En 1519, el joven Carlos de Habsburgo, nieto de los protectores de Colón, coronado tres años antes rey de España bajo el nombre de Carlos I, consolidaba su poderío al heredar la corona imperial romano germánica de su abuelo paterno, bajo el nombre de Carlos V. Ese mismo año, la llegada de Hernán Cortés a suelo mexicano no hizo sino acusar en territorio americano el anhelo expansionista de los Austrias españoles.
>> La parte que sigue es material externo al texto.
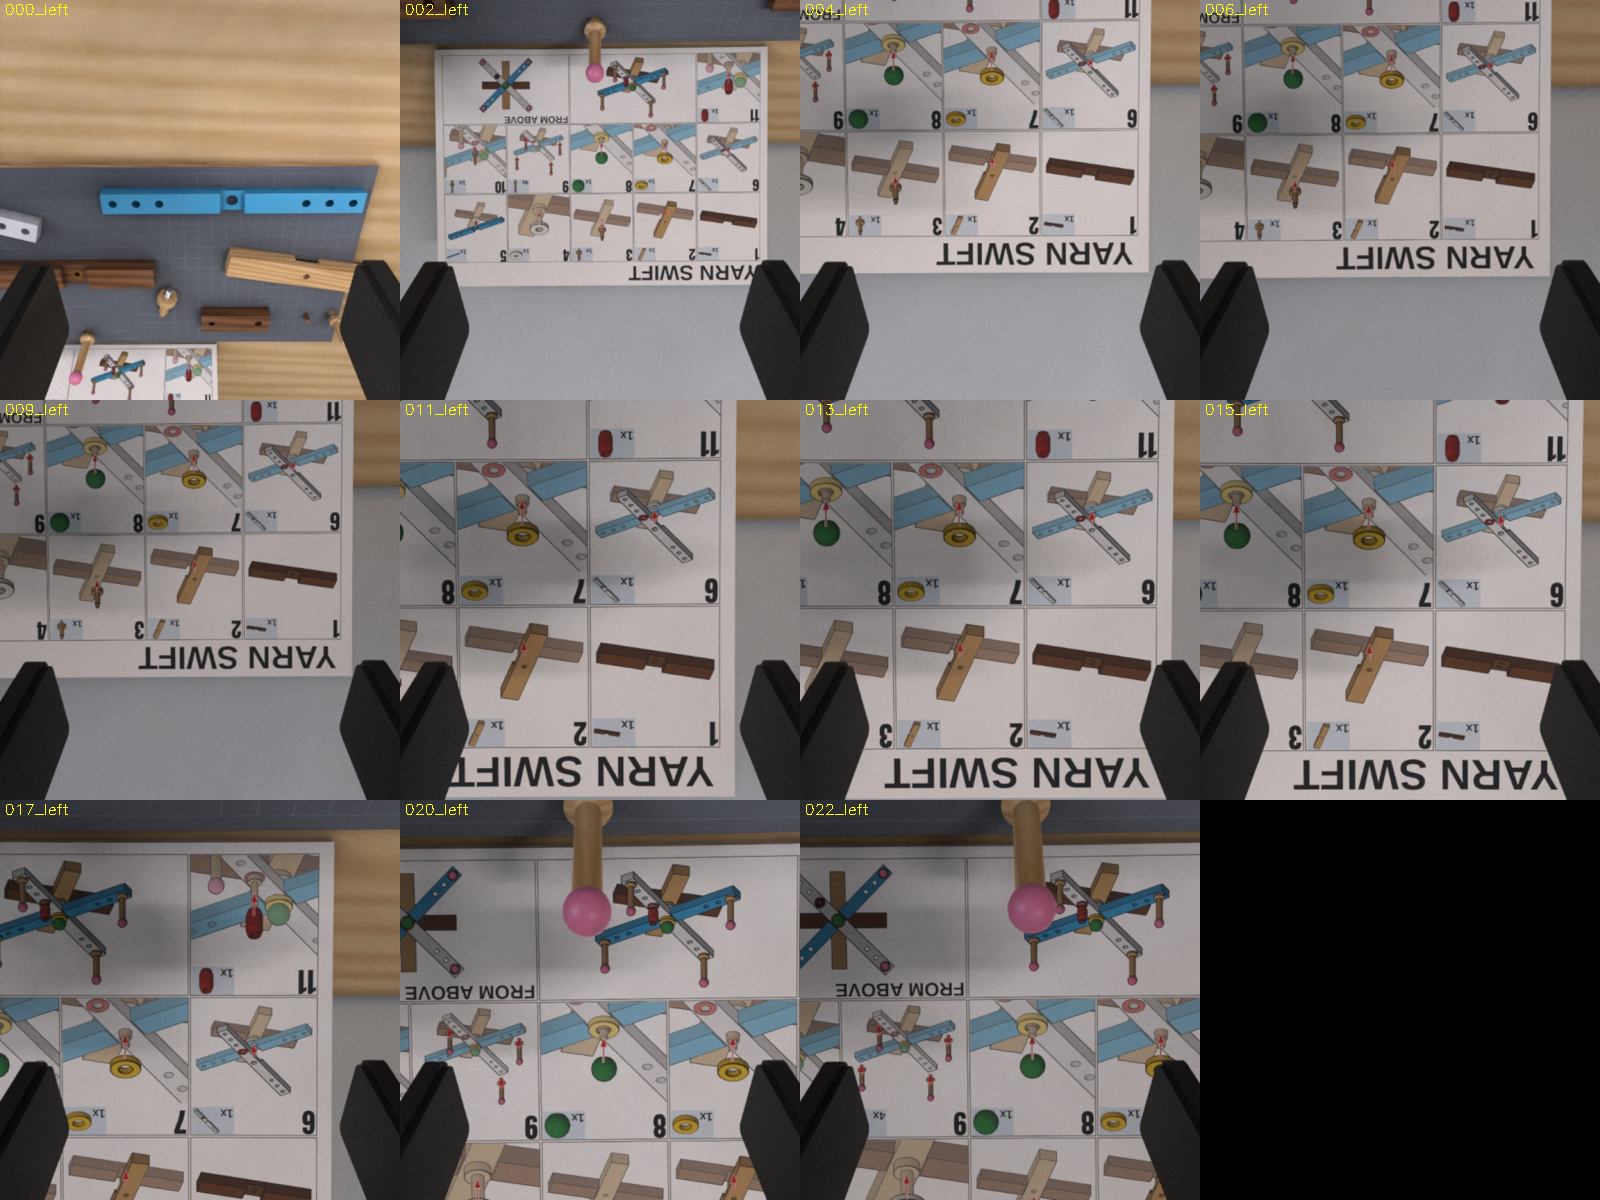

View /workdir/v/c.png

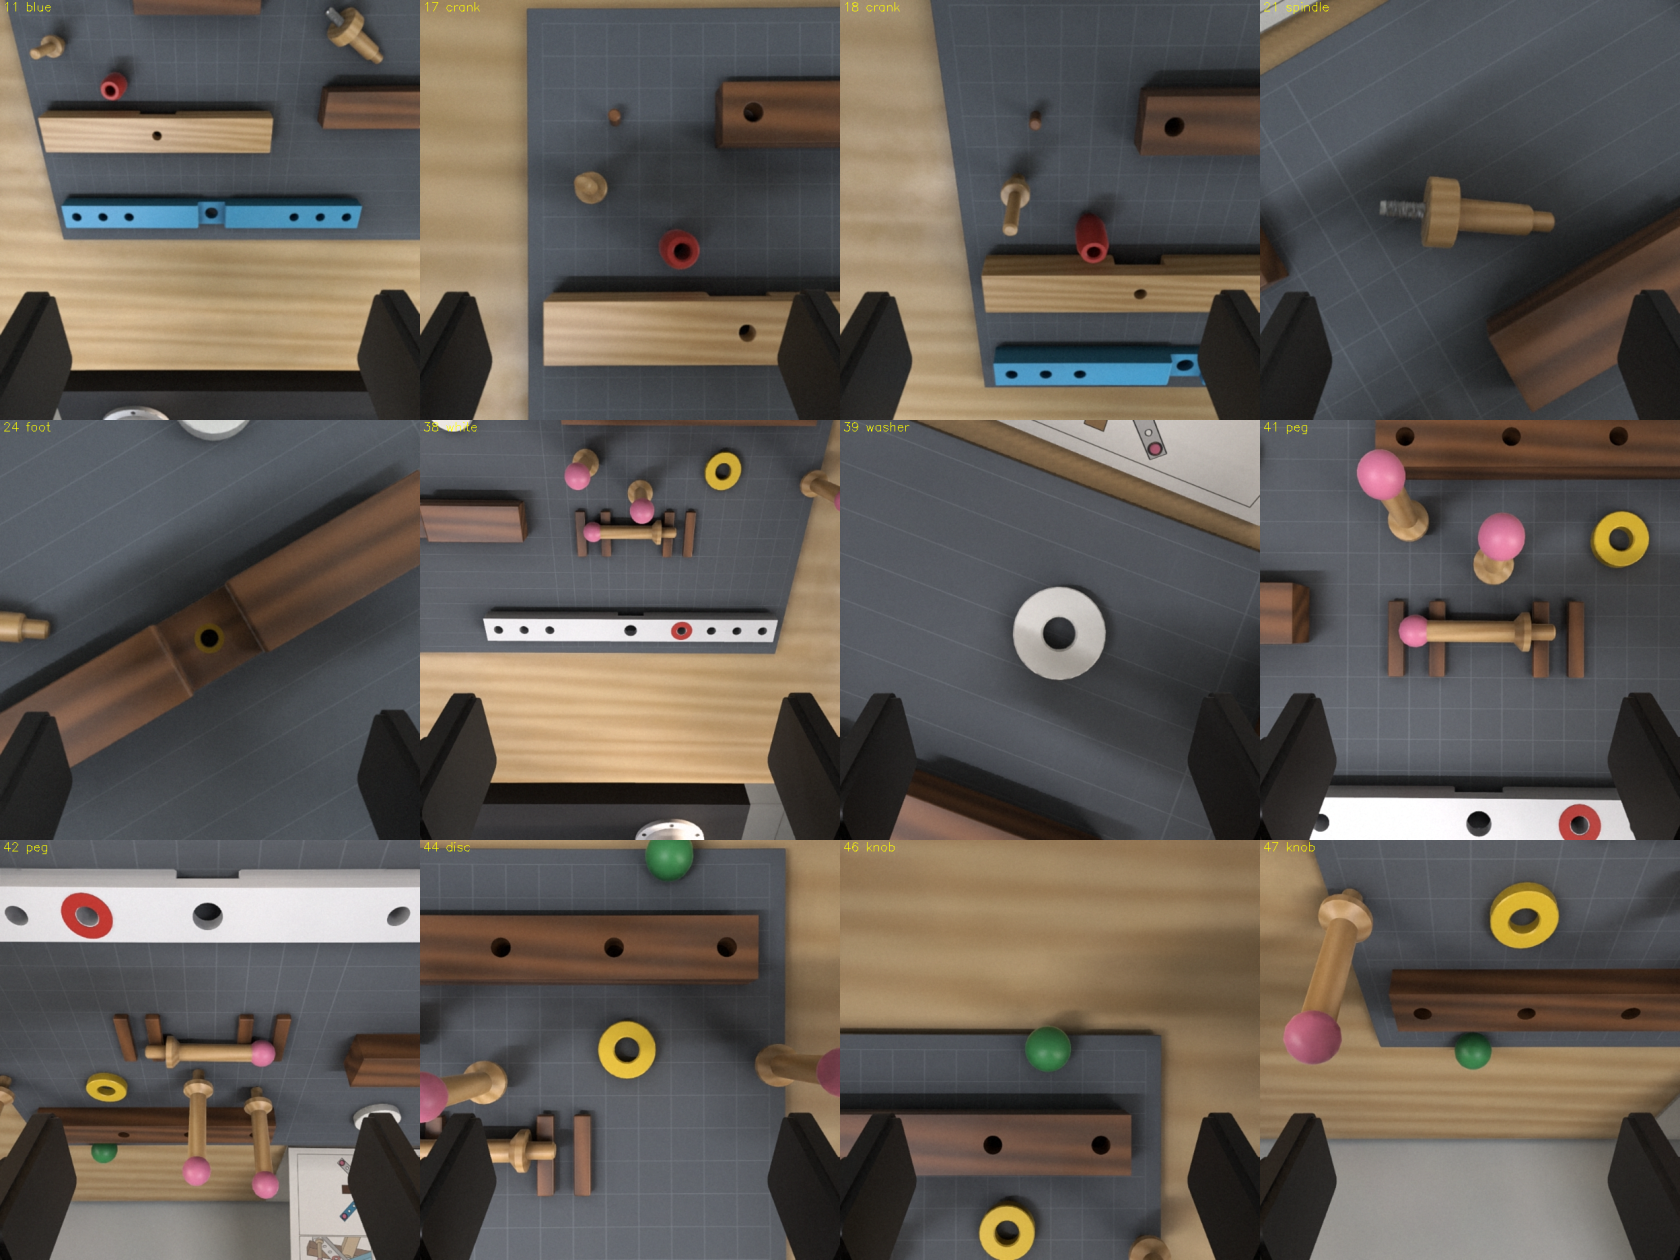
Transplantado al Nuevo Mundo, el golpismo español se tradujo, durante el largo reinado de Carlos I/Carlos V, en el brutal derrocamiento del emperador azteca Moctezuma y su homólogo incaico Atahualpa, dirigido por Cortés y Francisco Pizarro, enérgicos representantes de su soberano en México y Perú. Por obra del expansionismo golpista hispano, las más rutilantes civilizaciones americanas precolombinas se desplomaron como castillos de naipes en cuestión de décadas. Los gobernantes de la América prehispana por los virreyes designados por el monarca español de turno.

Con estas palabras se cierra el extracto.